Opinion polls indicate Putin remains Russia’s most popular politician, but analysts have said rising discontent could see him forced into a potentially damaging runoff.

Tatiana Ivanova, a school teacher who was the head of a polling station in central St. Petersburg at December’s polls, said she was being tried for libel after she accused the district’s education chief, Natalia Nazarova, of presiding over widespread electoral fraud.

She added, however, that she had no fear and was determined to continue the fight for fair elections in Russia.

“You only need to say ‘No’ to them once and it will become much easier for you,” she told the downtown Moscow news conference.

Ivanova, who resigned from the school after the elections, said some of her friends and former co-workers “moved away” from her after she refused to fix the elections.

“I can’t say they are against me, they have sort of dissociated themselves from me.
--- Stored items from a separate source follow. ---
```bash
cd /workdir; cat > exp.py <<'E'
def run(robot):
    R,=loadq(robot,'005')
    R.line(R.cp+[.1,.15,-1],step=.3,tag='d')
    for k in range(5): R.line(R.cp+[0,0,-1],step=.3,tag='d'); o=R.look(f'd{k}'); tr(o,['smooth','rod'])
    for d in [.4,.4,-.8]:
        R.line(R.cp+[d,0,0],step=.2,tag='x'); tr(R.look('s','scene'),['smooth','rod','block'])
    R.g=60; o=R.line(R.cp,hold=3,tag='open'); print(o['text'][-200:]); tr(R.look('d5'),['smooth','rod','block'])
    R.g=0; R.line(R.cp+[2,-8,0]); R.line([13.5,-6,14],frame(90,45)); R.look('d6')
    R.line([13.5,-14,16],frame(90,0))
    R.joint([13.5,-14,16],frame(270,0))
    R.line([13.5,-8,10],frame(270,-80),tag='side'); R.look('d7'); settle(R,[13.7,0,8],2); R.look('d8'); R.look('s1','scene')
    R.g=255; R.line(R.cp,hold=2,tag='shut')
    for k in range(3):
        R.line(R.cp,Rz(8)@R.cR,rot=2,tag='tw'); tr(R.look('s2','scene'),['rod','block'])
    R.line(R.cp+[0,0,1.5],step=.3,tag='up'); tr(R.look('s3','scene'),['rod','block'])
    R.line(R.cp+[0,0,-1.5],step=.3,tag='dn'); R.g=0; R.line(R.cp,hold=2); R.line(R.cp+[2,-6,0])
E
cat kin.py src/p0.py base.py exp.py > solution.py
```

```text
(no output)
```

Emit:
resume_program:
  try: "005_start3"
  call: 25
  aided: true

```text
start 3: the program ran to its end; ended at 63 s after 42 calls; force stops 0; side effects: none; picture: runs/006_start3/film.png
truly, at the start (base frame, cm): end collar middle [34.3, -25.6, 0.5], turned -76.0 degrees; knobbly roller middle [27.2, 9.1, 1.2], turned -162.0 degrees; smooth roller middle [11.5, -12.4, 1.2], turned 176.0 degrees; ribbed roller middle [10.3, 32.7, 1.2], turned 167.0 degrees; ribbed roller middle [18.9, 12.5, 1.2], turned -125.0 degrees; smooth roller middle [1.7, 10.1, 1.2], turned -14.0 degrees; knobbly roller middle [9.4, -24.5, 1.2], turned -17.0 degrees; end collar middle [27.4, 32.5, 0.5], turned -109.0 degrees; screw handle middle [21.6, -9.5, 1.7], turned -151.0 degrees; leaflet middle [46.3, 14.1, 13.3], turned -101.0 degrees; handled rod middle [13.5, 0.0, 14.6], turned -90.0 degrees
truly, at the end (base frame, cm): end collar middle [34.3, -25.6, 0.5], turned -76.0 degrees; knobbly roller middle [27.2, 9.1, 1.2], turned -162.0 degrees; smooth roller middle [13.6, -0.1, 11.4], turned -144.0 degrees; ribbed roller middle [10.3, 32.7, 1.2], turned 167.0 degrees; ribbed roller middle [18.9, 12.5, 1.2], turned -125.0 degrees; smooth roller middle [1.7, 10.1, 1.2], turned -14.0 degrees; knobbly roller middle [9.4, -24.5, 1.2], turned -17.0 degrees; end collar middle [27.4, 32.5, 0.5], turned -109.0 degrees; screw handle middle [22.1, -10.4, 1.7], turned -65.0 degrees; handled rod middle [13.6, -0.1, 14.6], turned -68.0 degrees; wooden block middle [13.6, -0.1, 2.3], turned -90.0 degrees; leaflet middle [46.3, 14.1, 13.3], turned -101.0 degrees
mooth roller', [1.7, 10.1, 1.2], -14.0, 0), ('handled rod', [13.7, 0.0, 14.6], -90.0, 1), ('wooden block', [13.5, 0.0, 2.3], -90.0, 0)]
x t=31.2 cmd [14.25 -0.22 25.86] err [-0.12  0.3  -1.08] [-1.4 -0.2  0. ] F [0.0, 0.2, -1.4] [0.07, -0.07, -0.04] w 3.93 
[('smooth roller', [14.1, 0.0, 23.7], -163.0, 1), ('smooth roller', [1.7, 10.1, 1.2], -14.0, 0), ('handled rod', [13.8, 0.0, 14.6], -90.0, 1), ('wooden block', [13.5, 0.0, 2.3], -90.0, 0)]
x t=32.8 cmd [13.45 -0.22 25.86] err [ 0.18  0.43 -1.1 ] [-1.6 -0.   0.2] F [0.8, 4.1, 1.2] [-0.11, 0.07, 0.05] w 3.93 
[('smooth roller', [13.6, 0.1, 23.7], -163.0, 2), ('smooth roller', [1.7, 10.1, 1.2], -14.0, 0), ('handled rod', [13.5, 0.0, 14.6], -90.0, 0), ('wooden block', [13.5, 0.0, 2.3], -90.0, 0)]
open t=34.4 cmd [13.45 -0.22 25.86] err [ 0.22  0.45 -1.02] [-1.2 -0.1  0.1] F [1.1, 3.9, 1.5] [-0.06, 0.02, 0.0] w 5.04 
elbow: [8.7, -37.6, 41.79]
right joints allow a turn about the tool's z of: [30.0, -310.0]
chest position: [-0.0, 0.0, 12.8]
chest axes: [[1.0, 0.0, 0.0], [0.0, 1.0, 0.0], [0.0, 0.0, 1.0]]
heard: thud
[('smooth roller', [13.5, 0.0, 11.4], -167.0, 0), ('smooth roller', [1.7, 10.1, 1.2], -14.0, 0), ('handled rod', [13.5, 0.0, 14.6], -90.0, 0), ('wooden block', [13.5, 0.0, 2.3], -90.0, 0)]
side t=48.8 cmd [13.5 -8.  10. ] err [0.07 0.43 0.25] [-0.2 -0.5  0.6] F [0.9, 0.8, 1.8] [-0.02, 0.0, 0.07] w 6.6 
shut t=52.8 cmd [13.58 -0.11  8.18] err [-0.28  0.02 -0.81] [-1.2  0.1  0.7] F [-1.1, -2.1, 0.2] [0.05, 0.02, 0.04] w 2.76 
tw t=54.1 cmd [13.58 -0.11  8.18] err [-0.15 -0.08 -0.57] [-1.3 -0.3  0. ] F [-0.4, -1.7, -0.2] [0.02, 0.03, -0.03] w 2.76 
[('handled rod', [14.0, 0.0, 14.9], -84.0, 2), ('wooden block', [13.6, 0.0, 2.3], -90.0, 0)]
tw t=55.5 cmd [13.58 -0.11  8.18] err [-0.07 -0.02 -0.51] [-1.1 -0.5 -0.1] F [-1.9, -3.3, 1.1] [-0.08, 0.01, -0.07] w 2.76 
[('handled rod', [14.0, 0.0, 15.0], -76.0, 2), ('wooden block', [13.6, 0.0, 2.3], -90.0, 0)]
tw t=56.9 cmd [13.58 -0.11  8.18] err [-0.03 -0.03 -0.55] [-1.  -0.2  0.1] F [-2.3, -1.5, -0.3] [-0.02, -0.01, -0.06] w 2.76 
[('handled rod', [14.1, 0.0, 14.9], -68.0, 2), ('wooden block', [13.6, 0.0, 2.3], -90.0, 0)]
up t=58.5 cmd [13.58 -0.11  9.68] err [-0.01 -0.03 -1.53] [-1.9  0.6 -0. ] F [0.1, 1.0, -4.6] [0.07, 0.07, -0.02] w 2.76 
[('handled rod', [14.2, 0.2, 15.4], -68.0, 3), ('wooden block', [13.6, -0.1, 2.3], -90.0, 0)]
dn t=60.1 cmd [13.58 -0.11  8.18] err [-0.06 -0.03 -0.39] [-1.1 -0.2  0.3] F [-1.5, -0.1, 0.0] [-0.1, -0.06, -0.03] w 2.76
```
They said to me, ‘Sorry, but I need this job’,” she said.

The vote-rigging protests in Moscow and dozens of other cities led to a pledge by outgoing President Medvedev to reform electoral law and investigate the alleged fraud.

But Ivanova said on Thursday that “nothing has changed.”

“It’s that genetic fear. People are afraid of having their say. They are not certain they can achieve what they want,” she said.

Both Ivanova and Kolpakova said the use of web-cameras at polling stations, proposed by Putin during his annual televised phone-in show in December, would not prevent fraud at the March 4 elections.

“You just have to do your job honestly, that’s all,” Kolpakova said. “It’s laughably simple.”